Waste Water Pipeline Inspection
CASE STUDY: 12” FORCE MAIN, SUB-AQUEOUS CROSSING, INSPECTED USING RFT, SUMMER 2008
written by: Jason Consult
Case Study of 12" Force Main
During the summer of 2008 a new electromagnetic inspection tool was used to inspect an abandoned 12" force main for Pinellas County Utilities in Florida.
Location: Indian Rocks Beach
Material Type: Cast Iron in two thicknesses
Liner: Cement mortar
Coating: Coal Tar Enamel
Thickness (grade): Class 23 and Class ??("River Crossing Pipe")
Age: Approximately 40 years
Depth of cover: Buried below the channel at a depth of approximately 36", with partially exposed pipe at ends of crossing
Reason for inspection: The eastern upland section of the line had a history of repeated failures which were linked to corrosive soils and graphitization from the outside of the pipe. The crossing is the same age as the upland sections, but has not exhibited the same failure history. Testing of the crossing was conducted using the available technology, ultrasound, visual inspection, which did not provide conclusive condition information. Choosing not to wait for pipe failure, and in the absence of proven technology, Pinellas County Utilities decided to replace the crossing with drilled HDPE pipe. The County has several other such force mains crossing waterways and wanted to use this line, with verified defects, as a test for a new tool from PICA Pipeline Integrity and Condition Analysis Inc.
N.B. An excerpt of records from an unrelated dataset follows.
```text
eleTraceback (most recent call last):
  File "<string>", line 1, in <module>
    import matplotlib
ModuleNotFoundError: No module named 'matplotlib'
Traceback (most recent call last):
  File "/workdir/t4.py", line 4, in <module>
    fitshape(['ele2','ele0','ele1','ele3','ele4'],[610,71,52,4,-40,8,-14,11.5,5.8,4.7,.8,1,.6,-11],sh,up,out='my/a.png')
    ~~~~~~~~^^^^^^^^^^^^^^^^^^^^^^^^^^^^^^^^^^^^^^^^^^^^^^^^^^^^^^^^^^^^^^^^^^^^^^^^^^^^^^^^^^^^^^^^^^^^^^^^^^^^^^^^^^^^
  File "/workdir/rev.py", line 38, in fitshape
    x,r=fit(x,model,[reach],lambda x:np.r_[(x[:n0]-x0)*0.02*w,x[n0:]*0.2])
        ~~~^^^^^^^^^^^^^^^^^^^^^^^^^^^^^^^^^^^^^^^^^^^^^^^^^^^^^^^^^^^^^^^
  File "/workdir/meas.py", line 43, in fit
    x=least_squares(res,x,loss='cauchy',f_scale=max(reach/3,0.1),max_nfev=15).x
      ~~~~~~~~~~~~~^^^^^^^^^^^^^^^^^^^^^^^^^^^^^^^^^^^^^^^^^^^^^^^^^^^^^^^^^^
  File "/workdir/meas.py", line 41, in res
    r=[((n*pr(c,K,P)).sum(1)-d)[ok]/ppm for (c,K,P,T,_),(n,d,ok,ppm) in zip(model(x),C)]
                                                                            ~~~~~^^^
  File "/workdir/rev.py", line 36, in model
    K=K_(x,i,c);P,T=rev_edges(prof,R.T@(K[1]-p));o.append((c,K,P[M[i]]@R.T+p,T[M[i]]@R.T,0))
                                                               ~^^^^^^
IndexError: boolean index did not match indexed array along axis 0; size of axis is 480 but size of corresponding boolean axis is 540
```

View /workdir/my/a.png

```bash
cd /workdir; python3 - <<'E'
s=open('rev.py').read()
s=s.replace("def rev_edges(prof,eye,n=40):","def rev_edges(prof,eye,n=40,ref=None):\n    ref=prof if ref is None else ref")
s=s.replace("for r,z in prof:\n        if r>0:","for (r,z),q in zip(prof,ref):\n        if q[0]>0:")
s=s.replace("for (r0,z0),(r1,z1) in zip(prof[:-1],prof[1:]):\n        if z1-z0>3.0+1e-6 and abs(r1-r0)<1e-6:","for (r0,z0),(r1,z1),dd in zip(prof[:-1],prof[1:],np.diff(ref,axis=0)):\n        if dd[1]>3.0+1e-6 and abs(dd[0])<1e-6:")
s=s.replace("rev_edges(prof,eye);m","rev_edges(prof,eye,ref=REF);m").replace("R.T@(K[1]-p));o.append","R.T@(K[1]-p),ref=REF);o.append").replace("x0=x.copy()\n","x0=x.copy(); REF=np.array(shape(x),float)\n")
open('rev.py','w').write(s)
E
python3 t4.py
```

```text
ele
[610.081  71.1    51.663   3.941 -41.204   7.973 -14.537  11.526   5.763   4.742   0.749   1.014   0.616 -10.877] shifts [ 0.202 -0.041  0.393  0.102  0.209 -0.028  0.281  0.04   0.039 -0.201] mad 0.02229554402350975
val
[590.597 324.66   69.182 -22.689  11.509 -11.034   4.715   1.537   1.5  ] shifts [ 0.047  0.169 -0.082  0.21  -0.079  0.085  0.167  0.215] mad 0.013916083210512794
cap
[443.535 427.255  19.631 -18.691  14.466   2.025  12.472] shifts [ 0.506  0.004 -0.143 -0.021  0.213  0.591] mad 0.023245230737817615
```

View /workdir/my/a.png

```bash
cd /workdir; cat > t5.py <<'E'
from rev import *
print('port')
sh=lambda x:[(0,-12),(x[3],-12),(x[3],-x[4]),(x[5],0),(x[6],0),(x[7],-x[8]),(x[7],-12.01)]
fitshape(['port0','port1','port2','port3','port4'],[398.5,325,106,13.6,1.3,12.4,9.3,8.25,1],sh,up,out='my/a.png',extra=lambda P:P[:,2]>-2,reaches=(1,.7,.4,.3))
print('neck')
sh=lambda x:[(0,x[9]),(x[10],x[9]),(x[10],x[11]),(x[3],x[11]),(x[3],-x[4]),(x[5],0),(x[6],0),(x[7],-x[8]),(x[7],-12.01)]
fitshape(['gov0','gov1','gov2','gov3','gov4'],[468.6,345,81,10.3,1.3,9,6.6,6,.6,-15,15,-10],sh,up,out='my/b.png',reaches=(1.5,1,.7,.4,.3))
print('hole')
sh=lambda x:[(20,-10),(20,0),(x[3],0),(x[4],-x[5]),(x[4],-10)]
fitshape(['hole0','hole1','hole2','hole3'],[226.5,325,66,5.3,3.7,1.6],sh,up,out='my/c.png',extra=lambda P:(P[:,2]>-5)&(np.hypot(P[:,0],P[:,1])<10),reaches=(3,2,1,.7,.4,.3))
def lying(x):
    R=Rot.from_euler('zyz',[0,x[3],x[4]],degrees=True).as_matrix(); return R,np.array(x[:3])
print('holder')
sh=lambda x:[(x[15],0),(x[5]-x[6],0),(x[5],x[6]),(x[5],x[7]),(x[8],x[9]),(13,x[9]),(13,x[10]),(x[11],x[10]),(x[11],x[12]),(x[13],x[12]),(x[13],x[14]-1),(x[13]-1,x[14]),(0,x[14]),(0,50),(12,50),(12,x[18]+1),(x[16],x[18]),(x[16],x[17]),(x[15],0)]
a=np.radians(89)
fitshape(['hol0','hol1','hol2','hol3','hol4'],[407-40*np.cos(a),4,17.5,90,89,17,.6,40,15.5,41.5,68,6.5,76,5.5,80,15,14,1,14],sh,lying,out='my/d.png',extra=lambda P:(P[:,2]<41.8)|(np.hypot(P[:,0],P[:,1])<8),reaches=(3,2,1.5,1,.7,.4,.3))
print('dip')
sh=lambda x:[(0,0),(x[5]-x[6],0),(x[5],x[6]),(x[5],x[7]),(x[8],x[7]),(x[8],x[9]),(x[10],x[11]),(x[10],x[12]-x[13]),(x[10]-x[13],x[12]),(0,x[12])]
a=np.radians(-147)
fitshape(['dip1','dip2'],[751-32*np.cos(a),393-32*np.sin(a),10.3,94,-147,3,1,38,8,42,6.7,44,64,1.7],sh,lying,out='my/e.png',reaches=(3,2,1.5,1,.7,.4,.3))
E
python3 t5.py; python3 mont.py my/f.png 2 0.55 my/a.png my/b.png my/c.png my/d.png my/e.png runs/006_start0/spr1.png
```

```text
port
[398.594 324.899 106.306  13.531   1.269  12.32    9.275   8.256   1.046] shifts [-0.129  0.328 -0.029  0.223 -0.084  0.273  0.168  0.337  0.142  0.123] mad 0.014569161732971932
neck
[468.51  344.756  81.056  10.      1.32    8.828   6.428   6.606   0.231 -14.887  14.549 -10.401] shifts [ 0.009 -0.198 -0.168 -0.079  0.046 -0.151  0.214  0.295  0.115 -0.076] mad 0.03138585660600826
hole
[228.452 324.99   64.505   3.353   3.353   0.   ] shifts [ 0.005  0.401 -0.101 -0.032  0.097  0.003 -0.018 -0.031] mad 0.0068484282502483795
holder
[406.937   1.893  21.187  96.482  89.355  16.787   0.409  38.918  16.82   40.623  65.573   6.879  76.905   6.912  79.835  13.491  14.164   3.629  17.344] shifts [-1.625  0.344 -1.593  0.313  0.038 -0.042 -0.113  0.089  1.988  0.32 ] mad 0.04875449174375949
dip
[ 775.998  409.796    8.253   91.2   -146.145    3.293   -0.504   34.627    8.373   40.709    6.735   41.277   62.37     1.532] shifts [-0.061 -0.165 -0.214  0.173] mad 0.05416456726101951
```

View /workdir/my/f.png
Technology Description: The new Tool uses low frequency electromagnetic energy which travels through the wall of the pipeline as a sinusoidal wave. The pipe material acts as a waveguide for this signal which is detected by an array of electromagnetic sensors, which are positioned approximately 3 diameters away from the emitter where the direct, internal field has attenuated to near zero. The "time of flight" and "amplitude" of this signal are measured and compared to reference standards. Remaining wall thickness is computed from these measurements. The electronics, sensors, batteries and memory are housed within stainless steel pressure housings, joined together by flexible joints which allow the tool to negotiate bends. The Tool is positioned within the pipe by centralizers, and has a clearance approaching 2", allowing for the liner thickness plus some internal deposits. The technology is sensitive to wall-thickness changes caused by pitting, graphitization, cracking and erosion.
Case Study: Prior to the inspection, a length of pipe was removed by a civil contractor and reference defects were machined into it. These are necessary to create a "Calibration Standard" against which defect signals are compared and sized. The pipe section removed also had natural graphitized through-wall corrosion which was detected by the Tool during a baseline scan (i.e. before machining), and confirmed visually after encrustations and graphite was removed. After the calibration pipe had been manufactured the civil contractor cleaned the pipeline with one run of a foam cleaning pig, and then videotaped part of the pipeline with a remote CCTV system. The CCTV video showed roots growing through a crack in the line located in the tidal area near the east end of the line. Water was flowing into the line at this location. No other defects were observed.
The Civil contractor left a wire rope in the pipeline which was used to pull the PICA Tool through. Note: the PICA Tool is a self-contained, free-swimming Tool that can travel many miles through a pipeline system; however, since this pipeline was out of service, and large amounts of water would have been required to push the tool through with water, it made sense to winch the tool back and forth across the waterway.
The inspection took approximately two hours to winch the Tool across and back while data was gathered in both directions. The data was downloaded to a P.C. and the analysis process began. The following day a preliminary report was given to the customer which reported that the line had considerable wall loss in several discreet pipes, with corroded areas at both sides of the crossing in the tidal area and on shore. Included in this damage was a 6' long through wall crack that was spiraling down the pipe on the east end, in the tidal area where the roots had been seen by CCTV.
The heavier walled pipe in the middle of the channel had less corrosion damage. Subsequent to the inspection, an "excavate and confirm program" was initiated to provide correlation between the tool and the ground truth. This work is continuing at the time of writing; however, in other inspections, the correlation between actual location and depth of corrosion has been excellent.